Il resta là, debout, les bras croisés, un air intransigeant sur le visage. Bonaventure allait pouvoir chouiner tant qu'il le voulait, James comptait bien le sauver du diabète. Il se disait d'ailleurs parfois que son oncle et sa tante devrait lui donner une prime pour s'occuper ainsi de leur fils. La légion d'honneur ne serait pas de trop non plus, d'ailleurs.

Il aurait également donné la moitié de sa fortune à la recherche contre le cancer et aux orphelins, et avec l'autre moitié il aurait pu partir vivre confortablement et prendre sa retraite de Bonaventure, tout en s'assurant qu'il n'était pas laissé seul avec ses terribles choix de vie. Il était comme ça, James. Un vrai saint.

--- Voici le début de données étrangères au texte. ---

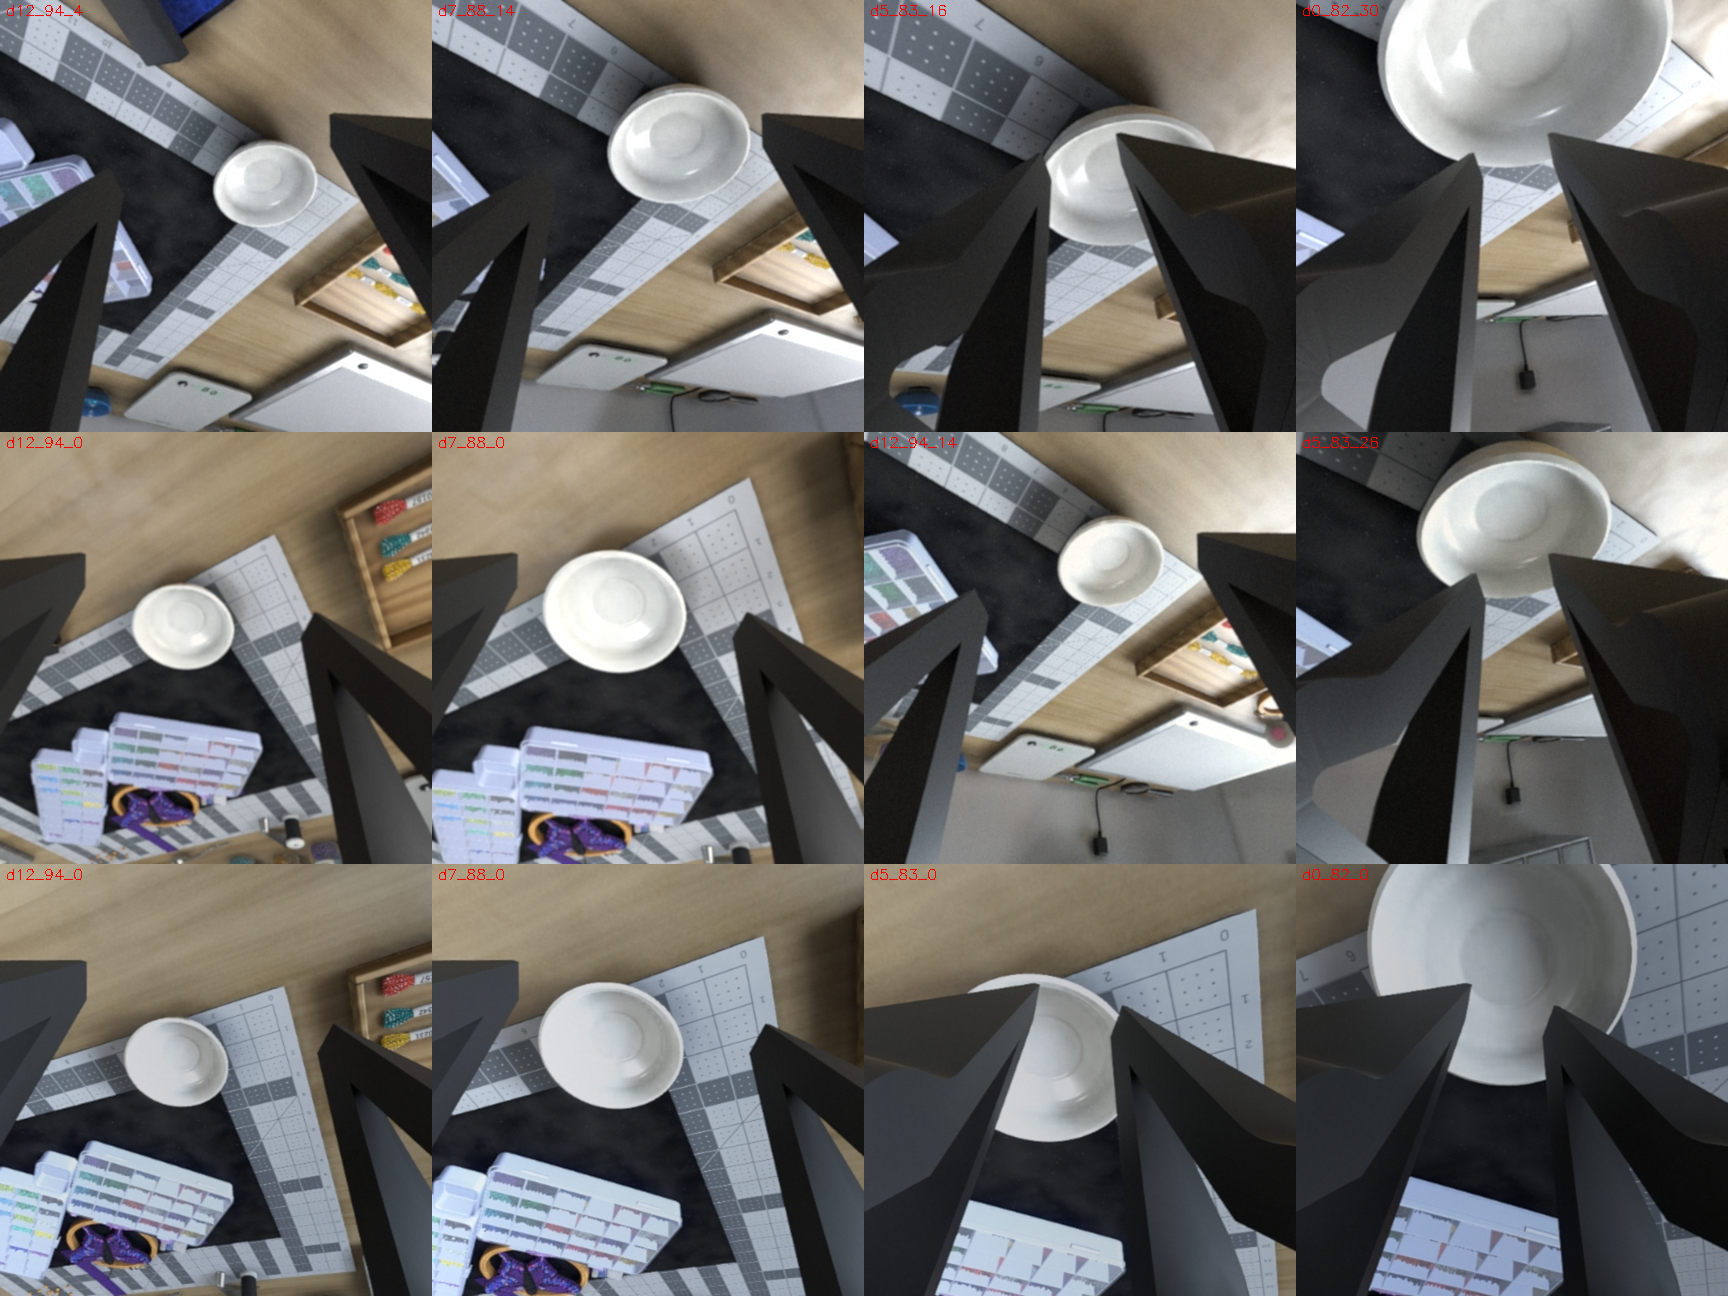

Quant au portrait chinois que lui avait fait Bonaventure, il se trouvait là carrément consterné. Rien n'allait, et il avait peur de savoir combien de temps son cousin avait pu passer là-dessus. Beaucoup trop, c'était certain. Des semaines, finit par lui annoncer Bo, bien trop fier, confirmant les doutes de James. Tout ce temps à essayer de trouver le portrait chinois de James, au lieu de simplement le lui demander. Il soupira face au monologue de son cousin.

« Je ne sais pas si "impressionné" est l'adjectif pouvant me décrire le plus actuellement, pour tout te dire.  Mais voyons le bon côté des choses ; je crois que c'est l'une des premières fois que je te vois t'impliquer autant dans un projet, aussi... particulier soit-il. C'est déjà un début. J'espère qu'un jour, Bo - et je pense sincèrement ce que je vais te dire - qu'un jour, nous pourrons mettre ta formidable énergie chaotique au service du bien.  D'ici-là, je te conseille de ne pas vouloir faire de ces portraits chinois ton métier, tu risquerais de faire faillite assez vite.»

Quoique Bo avait toujours eu un certain talent pour se sortir de toutes sortes de situations, talent qui épatait toujours James. Cela expliquait comment il avait fait pour survivre dans ce monde si longtemps. C'était un peu le Forrest Gump de la vraie vie, en fait. James espérait très fortement que Bo ne soit jamais papa, cependant. Un seul Bo suffisait.